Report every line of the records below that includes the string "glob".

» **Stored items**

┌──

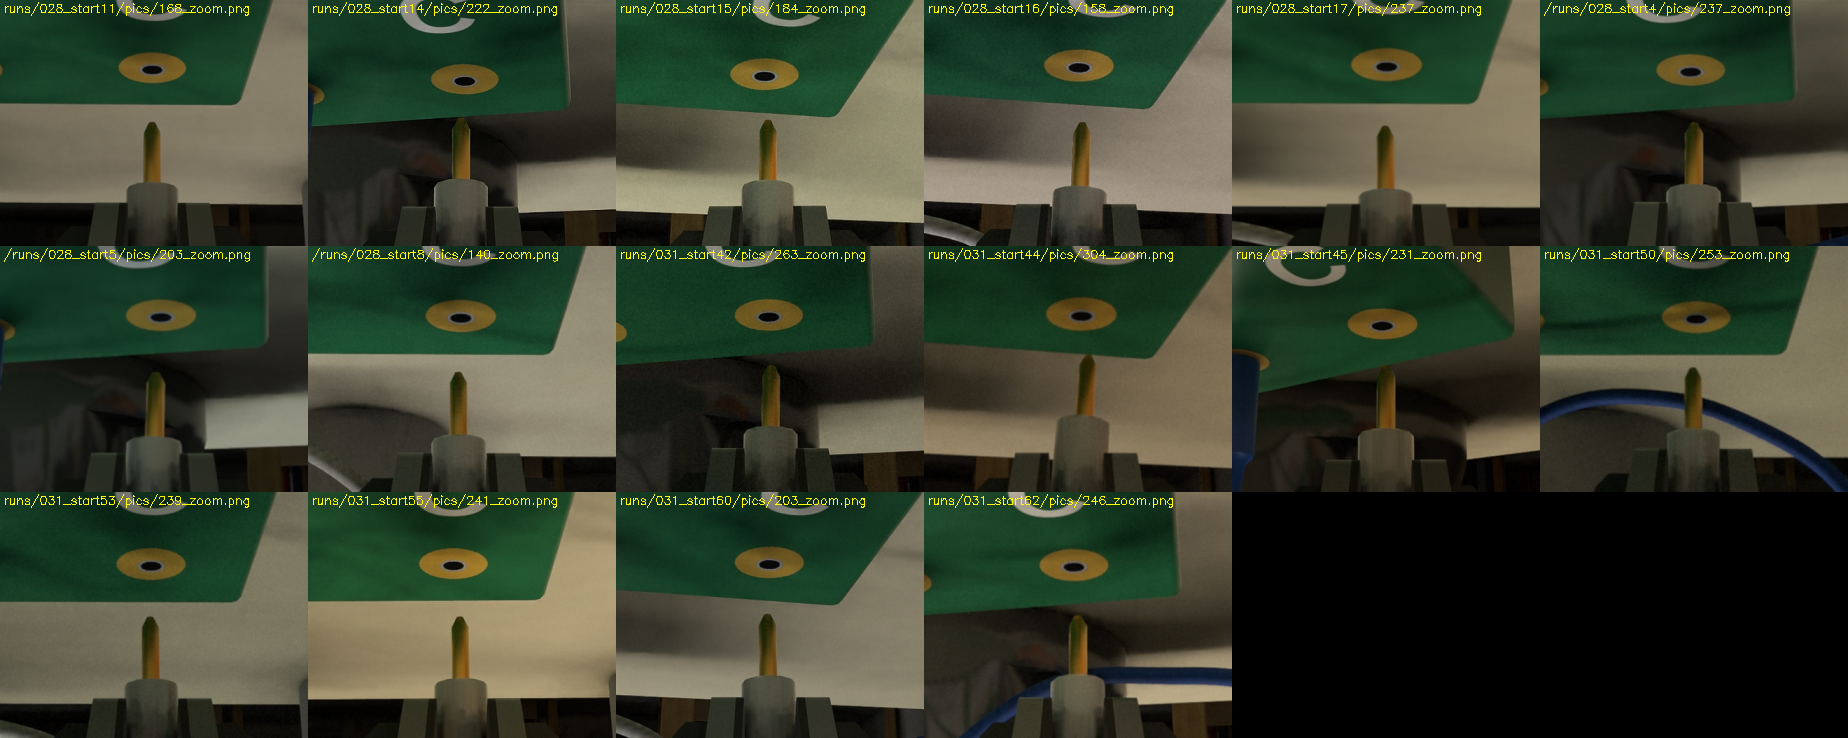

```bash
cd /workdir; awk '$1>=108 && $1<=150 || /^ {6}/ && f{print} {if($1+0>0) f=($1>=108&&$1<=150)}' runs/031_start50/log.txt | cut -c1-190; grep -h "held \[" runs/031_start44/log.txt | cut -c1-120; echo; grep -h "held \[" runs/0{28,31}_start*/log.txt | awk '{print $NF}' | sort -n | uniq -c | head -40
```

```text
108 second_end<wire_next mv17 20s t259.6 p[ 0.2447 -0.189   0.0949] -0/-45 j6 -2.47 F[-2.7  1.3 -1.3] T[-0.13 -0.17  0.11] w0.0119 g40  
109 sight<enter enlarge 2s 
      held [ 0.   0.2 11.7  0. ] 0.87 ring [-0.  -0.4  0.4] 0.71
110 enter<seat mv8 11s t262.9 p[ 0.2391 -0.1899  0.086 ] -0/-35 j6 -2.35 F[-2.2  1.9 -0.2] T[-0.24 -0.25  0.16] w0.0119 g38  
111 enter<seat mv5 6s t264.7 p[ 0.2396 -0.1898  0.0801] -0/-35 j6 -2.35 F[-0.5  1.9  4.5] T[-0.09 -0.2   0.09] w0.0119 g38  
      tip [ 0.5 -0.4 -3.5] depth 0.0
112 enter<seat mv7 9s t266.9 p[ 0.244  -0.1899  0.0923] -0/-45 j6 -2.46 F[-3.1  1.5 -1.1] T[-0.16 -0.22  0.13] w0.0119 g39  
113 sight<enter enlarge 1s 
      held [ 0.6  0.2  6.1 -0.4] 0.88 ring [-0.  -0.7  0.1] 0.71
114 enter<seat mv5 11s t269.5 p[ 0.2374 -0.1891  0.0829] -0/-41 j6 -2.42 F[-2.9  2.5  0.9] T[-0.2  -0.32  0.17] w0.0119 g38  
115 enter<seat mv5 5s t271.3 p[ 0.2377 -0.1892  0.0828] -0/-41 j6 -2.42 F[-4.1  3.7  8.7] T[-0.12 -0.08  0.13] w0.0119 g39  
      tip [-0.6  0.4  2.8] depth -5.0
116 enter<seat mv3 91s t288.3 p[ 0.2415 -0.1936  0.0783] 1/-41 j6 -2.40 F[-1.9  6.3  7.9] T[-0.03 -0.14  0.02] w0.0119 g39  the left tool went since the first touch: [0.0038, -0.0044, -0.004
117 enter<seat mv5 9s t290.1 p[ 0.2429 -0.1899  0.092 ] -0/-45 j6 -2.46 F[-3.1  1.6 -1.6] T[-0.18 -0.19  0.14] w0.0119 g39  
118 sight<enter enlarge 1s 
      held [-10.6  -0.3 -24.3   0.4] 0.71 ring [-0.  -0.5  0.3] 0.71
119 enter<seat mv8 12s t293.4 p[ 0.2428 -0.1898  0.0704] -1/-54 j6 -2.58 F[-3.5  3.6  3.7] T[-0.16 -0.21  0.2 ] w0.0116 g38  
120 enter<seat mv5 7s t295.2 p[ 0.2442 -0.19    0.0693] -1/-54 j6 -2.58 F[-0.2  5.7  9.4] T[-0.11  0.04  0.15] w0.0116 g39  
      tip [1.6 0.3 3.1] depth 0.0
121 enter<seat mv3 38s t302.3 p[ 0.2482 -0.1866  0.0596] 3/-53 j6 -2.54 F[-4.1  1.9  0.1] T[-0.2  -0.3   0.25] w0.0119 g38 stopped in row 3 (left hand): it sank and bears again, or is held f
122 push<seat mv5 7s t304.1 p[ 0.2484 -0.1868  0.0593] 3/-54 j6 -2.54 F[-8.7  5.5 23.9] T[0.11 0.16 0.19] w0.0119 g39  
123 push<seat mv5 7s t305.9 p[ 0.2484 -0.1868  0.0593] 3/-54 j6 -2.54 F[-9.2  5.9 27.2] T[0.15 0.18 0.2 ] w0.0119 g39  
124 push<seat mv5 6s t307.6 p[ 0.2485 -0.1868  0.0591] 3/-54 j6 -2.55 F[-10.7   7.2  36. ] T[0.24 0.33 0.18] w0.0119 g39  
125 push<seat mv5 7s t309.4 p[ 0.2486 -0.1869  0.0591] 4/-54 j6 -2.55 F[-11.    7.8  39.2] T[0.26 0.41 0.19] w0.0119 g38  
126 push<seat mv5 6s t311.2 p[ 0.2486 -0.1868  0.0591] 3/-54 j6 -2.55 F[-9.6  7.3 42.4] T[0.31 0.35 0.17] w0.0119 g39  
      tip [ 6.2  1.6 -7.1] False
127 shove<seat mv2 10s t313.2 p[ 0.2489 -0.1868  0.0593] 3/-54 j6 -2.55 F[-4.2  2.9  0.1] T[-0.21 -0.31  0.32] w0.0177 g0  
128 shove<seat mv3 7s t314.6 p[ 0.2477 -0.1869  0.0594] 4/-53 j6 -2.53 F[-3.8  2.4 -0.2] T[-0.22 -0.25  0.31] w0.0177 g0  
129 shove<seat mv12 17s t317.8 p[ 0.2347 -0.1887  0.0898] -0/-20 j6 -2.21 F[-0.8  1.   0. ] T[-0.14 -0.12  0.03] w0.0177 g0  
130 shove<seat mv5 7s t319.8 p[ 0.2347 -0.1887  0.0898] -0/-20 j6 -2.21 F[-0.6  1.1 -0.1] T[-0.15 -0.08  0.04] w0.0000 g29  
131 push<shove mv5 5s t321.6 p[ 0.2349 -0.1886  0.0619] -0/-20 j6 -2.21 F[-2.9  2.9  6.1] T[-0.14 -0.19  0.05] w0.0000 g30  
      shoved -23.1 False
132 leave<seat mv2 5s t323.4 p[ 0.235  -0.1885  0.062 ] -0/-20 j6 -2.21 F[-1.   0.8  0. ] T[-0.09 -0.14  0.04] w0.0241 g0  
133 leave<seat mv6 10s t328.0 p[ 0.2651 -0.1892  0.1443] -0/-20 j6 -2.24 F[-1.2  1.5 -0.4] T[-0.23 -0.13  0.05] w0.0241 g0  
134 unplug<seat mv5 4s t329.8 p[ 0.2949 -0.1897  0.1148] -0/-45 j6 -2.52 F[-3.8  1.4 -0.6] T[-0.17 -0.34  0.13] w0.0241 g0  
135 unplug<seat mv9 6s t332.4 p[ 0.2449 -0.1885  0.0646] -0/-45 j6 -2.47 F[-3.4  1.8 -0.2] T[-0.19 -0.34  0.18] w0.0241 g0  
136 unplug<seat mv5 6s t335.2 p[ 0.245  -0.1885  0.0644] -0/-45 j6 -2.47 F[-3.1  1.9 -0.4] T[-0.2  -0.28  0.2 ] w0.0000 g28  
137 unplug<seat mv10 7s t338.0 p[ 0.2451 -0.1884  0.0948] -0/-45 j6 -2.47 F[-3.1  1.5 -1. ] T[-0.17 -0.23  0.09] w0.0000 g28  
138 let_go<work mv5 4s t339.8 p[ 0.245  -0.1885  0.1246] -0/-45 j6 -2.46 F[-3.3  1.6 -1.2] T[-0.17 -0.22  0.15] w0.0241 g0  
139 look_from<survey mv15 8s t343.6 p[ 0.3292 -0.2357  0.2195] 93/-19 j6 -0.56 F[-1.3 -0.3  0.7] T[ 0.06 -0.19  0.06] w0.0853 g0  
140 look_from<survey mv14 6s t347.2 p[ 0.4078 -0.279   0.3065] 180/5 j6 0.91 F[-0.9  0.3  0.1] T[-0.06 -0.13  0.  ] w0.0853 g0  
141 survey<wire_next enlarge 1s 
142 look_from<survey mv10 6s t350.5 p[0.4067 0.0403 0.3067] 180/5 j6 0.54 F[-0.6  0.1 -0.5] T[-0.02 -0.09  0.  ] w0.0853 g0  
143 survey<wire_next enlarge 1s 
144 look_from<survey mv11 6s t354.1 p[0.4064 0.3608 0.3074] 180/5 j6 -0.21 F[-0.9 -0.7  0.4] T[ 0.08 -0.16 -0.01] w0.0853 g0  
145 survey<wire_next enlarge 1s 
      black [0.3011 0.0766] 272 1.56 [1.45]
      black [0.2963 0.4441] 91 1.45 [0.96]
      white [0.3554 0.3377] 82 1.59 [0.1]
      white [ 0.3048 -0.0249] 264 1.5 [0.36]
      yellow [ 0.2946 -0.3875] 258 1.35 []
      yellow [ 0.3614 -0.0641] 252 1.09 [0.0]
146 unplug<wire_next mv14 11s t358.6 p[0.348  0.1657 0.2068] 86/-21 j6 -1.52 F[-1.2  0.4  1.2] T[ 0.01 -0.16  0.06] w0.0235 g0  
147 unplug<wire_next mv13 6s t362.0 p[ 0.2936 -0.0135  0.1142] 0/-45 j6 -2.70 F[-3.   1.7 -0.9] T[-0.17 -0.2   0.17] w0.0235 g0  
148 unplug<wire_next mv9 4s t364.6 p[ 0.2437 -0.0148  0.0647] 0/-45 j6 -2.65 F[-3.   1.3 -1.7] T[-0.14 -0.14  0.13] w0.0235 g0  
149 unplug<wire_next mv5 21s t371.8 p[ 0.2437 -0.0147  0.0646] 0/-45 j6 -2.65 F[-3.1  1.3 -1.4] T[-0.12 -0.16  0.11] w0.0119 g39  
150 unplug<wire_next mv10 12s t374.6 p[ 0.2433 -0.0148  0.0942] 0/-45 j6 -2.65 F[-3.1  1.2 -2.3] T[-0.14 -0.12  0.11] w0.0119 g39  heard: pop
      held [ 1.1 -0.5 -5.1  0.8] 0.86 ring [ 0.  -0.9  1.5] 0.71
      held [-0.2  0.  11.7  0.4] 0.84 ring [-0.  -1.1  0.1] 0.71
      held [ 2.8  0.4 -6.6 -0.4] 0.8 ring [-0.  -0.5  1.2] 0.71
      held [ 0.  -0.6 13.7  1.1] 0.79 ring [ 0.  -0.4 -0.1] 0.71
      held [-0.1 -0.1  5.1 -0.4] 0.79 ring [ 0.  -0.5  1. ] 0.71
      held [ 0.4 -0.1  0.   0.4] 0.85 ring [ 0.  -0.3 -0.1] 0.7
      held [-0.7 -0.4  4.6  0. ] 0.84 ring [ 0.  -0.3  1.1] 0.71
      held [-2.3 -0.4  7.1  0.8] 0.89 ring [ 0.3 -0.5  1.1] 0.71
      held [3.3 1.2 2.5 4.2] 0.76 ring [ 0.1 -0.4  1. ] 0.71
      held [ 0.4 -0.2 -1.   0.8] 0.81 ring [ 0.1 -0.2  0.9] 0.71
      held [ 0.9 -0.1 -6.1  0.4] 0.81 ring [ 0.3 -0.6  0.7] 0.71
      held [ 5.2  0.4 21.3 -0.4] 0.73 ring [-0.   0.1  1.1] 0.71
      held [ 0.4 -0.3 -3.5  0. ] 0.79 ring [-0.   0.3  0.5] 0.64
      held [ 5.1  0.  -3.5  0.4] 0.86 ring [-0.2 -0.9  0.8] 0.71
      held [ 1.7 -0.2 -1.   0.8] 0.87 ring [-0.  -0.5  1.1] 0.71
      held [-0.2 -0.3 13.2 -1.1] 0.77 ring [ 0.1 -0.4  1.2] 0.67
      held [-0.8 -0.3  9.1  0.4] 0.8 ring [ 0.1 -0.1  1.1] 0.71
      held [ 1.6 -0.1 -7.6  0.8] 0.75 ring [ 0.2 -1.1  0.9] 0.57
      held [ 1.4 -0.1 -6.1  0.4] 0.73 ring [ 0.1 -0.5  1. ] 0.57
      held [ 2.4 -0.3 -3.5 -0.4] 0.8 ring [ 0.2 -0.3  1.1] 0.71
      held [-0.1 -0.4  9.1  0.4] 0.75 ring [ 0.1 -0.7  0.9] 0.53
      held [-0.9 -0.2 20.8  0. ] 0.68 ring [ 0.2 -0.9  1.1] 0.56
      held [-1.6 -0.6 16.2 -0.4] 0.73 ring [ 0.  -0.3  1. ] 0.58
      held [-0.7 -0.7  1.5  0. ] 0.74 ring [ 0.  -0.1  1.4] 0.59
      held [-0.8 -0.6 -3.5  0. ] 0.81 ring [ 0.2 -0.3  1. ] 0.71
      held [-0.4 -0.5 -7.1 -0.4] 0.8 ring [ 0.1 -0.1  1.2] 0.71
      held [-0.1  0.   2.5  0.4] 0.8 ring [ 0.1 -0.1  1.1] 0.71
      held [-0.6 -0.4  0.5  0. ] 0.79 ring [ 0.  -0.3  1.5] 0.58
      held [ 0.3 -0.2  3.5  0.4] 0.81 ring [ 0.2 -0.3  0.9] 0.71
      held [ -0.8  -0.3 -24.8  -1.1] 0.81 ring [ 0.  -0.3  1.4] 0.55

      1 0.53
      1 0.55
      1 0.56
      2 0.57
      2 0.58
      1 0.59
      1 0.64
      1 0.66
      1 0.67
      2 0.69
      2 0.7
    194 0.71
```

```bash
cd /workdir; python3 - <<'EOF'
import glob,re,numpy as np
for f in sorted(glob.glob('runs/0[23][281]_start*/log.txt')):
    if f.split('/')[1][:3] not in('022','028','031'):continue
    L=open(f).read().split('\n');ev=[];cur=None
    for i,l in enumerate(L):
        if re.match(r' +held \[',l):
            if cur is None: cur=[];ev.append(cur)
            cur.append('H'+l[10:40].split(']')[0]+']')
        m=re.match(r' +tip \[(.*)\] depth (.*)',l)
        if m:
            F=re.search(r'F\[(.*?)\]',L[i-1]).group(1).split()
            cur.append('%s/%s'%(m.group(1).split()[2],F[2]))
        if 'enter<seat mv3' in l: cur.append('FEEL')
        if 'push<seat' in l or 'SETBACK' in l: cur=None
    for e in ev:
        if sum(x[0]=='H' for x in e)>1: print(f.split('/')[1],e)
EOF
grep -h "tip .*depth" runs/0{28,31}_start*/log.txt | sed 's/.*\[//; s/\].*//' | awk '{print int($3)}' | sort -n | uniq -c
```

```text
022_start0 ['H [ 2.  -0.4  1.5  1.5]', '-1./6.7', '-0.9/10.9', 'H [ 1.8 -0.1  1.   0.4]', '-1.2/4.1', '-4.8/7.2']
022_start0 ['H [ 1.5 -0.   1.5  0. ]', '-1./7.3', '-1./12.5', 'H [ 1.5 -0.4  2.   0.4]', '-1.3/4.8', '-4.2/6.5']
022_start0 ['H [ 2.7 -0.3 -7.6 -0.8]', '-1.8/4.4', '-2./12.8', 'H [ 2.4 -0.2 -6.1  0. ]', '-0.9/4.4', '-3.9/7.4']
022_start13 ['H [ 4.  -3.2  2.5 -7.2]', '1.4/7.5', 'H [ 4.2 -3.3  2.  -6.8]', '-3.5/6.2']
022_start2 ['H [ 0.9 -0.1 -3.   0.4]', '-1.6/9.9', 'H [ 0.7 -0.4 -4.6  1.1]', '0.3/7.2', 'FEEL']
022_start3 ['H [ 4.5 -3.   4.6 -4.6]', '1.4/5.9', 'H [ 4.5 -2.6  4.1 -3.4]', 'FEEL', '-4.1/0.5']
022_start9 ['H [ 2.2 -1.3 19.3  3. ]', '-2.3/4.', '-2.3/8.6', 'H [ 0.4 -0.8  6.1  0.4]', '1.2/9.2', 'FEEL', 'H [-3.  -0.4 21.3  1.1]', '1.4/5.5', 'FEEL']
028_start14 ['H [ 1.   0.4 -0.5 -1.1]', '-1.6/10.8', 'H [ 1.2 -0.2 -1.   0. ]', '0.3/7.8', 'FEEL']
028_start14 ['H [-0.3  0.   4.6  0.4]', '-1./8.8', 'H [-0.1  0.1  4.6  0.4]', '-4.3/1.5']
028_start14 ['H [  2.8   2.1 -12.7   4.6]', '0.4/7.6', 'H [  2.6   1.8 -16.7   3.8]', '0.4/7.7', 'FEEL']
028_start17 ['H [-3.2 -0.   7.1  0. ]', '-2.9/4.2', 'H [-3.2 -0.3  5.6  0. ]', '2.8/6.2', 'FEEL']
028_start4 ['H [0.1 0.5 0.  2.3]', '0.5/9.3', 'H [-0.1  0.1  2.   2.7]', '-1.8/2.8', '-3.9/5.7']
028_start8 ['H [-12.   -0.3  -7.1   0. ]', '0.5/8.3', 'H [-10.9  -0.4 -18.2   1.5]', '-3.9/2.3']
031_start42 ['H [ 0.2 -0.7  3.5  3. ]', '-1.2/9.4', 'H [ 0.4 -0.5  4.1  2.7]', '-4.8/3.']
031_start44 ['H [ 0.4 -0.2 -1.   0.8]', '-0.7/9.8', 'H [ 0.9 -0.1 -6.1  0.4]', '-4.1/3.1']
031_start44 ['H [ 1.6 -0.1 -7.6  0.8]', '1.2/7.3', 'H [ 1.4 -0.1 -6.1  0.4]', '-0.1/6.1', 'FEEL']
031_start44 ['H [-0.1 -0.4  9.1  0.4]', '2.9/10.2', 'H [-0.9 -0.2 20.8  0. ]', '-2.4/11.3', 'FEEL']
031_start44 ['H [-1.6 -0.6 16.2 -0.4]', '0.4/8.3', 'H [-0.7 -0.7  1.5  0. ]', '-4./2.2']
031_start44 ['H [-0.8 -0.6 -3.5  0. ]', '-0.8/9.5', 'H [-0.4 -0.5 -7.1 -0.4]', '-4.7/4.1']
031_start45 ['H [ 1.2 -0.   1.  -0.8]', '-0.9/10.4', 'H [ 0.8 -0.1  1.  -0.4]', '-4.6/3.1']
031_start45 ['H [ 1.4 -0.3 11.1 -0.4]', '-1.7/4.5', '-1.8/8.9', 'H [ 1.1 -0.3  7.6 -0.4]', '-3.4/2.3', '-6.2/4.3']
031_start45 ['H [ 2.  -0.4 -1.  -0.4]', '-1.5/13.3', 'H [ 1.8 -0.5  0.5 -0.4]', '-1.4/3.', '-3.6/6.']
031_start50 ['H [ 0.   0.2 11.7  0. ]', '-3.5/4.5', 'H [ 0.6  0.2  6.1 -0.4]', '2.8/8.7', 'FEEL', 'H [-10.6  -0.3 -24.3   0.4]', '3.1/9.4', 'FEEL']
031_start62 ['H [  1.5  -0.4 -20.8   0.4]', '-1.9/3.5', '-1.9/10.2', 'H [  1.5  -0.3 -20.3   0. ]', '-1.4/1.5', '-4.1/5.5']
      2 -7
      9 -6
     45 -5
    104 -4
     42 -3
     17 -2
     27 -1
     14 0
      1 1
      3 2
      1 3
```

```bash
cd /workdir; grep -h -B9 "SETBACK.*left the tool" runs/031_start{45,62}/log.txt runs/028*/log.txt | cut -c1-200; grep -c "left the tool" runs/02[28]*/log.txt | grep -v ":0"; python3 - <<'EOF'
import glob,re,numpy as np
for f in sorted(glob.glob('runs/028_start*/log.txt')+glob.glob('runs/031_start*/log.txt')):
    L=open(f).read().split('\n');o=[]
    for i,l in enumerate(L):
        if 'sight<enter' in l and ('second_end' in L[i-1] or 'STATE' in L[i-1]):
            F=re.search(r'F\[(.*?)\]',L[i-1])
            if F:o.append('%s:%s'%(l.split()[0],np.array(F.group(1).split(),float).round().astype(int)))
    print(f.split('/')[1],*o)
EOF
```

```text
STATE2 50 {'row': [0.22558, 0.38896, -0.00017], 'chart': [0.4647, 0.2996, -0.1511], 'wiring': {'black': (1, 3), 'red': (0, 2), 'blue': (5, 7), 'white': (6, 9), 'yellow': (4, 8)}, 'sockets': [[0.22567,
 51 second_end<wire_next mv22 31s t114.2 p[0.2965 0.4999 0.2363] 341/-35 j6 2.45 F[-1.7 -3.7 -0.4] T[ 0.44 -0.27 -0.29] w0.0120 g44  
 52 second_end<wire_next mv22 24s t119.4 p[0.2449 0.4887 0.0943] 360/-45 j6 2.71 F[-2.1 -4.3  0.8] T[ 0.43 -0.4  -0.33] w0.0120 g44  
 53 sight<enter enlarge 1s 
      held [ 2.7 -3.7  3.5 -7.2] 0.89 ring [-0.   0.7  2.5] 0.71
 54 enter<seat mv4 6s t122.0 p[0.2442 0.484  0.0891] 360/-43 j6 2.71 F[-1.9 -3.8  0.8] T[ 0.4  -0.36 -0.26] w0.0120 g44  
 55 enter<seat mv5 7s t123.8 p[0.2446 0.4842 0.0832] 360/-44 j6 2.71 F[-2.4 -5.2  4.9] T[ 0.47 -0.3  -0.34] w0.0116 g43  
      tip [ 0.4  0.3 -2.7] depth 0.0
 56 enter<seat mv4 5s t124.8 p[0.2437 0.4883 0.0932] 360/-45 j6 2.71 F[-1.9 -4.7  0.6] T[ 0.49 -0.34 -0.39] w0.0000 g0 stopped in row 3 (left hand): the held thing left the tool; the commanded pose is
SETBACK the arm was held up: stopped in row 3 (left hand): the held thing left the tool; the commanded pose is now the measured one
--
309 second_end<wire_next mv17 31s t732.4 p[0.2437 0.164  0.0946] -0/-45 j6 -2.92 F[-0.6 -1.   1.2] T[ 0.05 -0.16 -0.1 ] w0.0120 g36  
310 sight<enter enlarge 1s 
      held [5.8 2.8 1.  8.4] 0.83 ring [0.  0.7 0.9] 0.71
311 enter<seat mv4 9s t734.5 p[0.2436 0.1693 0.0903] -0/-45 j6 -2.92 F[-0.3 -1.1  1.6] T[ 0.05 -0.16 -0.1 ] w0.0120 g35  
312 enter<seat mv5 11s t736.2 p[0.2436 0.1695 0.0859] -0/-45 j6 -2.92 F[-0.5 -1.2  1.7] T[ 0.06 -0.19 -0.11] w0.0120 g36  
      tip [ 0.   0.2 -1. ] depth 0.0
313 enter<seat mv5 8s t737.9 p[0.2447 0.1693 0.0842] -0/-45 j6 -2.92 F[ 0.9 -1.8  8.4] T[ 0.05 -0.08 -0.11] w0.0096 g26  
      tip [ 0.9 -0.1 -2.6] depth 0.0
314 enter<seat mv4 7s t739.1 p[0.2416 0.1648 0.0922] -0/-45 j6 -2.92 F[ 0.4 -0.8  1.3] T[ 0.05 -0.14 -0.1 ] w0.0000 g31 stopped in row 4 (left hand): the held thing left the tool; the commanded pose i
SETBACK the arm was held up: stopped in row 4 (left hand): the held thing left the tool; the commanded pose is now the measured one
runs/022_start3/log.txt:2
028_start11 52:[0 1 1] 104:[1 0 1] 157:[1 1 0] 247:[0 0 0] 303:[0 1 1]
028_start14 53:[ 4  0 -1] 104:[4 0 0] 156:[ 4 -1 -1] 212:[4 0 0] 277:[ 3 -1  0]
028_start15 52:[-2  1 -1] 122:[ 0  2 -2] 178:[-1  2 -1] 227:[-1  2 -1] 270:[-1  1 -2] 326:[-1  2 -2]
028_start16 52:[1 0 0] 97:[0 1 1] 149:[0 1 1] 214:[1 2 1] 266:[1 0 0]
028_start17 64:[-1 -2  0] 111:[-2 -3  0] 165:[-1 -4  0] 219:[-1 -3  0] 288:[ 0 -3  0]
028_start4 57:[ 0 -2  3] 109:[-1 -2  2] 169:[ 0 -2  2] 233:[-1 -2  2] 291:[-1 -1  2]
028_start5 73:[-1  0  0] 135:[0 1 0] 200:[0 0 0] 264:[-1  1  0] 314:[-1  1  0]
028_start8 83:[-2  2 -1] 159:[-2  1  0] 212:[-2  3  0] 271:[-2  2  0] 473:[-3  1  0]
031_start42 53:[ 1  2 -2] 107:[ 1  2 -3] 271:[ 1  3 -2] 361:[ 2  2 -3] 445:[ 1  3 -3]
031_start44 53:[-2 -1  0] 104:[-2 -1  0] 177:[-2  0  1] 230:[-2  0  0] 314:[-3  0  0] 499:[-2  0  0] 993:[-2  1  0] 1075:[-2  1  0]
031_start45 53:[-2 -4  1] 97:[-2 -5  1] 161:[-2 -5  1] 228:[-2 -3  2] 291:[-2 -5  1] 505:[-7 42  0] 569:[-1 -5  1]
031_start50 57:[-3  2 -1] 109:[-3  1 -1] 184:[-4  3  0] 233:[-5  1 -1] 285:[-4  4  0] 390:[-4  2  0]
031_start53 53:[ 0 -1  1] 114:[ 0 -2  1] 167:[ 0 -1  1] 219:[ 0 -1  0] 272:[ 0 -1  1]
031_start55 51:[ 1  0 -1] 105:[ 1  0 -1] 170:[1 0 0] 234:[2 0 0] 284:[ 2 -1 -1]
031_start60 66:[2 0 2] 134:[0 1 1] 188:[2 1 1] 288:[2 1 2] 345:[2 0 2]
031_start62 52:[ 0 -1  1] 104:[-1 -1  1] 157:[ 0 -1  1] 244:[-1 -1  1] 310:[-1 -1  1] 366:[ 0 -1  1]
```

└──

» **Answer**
import glob,re,numpy as np
for f in sorted(glob.glob('runs/0[23][281]_start*/log.txt')):
import glob,re,numpy as np
for f in sorted(glob.glob('runs/028_start*/log.txt')+glob.glob('runs/031_start*/log.txt')):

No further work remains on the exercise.